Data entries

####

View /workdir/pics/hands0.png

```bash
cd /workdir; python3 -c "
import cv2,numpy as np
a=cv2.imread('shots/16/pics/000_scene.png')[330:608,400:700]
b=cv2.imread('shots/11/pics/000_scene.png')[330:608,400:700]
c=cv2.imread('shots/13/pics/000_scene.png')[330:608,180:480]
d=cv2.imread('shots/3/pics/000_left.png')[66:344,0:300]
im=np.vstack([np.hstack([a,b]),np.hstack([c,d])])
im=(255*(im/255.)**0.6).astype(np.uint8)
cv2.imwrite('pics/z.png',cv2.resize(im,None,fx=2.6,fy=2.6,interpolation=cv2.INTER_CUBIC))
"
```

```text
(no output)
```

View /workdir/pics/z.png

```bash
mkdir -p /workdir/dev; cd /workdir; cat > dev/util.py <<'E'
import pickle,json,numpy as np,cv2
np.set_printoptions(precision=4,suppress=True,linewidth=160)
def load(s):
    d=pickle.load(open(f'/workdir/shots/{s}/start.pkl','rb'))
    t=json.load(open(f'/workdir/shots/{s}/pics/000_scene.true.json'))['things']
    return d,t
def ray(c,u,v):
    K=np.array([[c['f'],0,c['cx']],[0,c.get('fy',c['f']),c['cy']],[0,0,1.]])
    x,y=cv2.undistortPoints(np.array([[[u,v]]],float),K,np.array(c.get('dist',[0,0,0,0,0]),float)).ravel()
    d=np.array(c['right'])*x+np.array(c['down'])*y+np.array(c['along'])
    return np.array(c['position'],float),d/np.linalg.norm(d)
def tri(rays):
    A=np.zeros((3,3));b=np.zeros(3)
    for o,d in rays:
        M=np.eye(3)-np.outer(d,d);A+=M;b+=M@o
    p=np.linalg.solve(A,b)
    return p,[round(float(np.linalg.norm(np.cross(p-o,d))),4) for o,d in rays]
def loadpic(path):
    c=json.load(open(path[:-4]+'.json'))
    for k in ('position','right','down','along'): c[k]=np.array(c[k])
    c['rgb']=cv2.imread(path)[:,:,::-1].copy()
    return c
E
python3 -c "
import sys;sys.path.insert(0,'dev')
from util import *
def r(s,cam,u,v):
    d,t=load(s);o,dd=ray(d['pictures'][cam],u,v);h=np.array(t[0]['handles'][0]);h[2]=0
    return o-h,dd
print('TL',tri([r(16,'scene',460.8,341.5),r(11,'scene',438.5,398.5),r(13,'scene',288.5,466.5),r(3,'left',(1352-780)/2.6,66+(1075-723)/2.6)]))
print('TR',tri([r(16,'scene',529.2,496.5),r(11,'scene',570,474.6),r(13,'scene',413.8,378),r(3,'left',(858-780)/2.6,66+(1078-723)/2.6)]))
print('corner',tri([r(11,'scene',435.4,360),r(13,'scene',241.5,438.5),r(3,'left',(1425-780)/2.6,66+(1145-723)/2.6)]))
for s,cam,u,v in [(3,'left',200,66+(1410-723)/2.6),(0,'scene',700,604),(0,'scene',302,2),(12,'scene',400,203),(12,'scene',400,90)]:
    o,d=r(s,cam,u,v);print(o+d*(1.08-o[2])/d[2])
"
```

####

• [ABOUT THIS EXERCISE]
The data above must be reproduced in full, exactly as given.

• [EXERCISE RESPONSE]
View /workdir/pics/hands0.png

```bash
cd /workdir; python3 -c "
import cv2,numpy as np
a=cv2.imread('shots/16/pics/000_scene.png')[330:608,400:700]
b=cv2.imread('shots/11/pics/000_scene.png')[330:608,400:700]
c=cv2.imread('shots/13/pics/000_scene.png')[330:608,180:480]
d=cv2.imread('shots/3/pics/000_left.png')[66:344,0:300]
im=np.vstack([np.hstack([a,b]),np.hstack([c,d])])
im=(255*(im/255.)**0.6).astype(np.uint8)
cv2.imwrite('pics/z.png',cv2.resize(im,None,fx=2.6,fy=2.6,interpolation=cv2.INTER_CUBIC))
"
```

```text
(no output)
```

View /workdir/pics/z.png

```bash
mkdir -p /workdir/dev; cd /workdir; cat > dev/util.py <<'E'
import pickle,json,numpy as np,cv2
np.set_printoptions(precision=4,suppress=True,linewidth=160)
def load(s):
    d=pickle.load(open(f'/workdir/shots/{s}/start.pkl','rb'))
    t=json.load(open(f'/workdir/shots/{s}/pics/000_scene.true.json'))['things']
    return d,t
def ray(c,u,v):
    K=np.array([[c['f'],0,c['cx']],[0,c.get('fy',c['f']),c['cy']],[0,0,1.]])
    x,y=cv2.undistortPoints(np.array([[[u,v]]],float),K,np.array(c.get('dist',[0,0,0,0,0]),float)).ravel()
    d=np.array(c['right'])*x+np.array(c['down'])*y+np.array(c['along'])
    return np.array(c['position'],float),d/np.linalg.norm(d)
def tri(rays):
    A=np.zeros((3,3));b=np.zeros(3)
    for o,d in rays:
        M=np.eye(3)-np.outer(d,d);A+=M;b+=M@o
    p=np.linalg.solve(A,b)
    return p,[round(float(np.linalg.norm(np.cross(p-o,d))),4) for o,d in rays]
def loadpic(path):
    c=json.load(open(path[:-4]+'.json'))
    for k in ('position','right','down','along'): c[k]=np.array(c[k])
    c['rgb']=cv2.imread(path)[:,:,::-1].copy()
    return c
E
python3 -c "
import sys;sys.path.insert(0,'dev')
from util import *
def r(s,cam,u,v):
    d,t=load(s);o,dd=ray(d['pictures'][cam],u,v);h=np.array(t[0]['handles'][0]);h[2]=0
    return o-h,dd
print('TL',tri([r(16,'scene',460.8,341.5),r(11,'scene',438.5,398.5),r(13,'scene',288.5,466.5),r(3,'left',(1352-780)/2.6,66+(1075-723)/2.6)]))
print('TR',tri([r(16,'scene',529.2,496.5),r(11,'scene',570,474.6),r(13,'scene',413.8,378),r(3,'left',(858-780)/2.6,66+(1078-723)/2.6)]))
print('corner',tri([r(11,'scene',435.4,360),r(13,'scene',241.5,438.5),r(3,'left',(1425-780)/2.6,66+(1145-723)/2.6)]))
for s,cam,u,v in [(3,'left',200,66+(1410-723)/2.6),(0,'scene',700,604),(0,'scene',302,2),(12,'scene',400,203),(12,'scene',400,90)]:
    o,d=r(s,cam,u,v);print(o+d*(1.08-o[2])/d[2])
"
```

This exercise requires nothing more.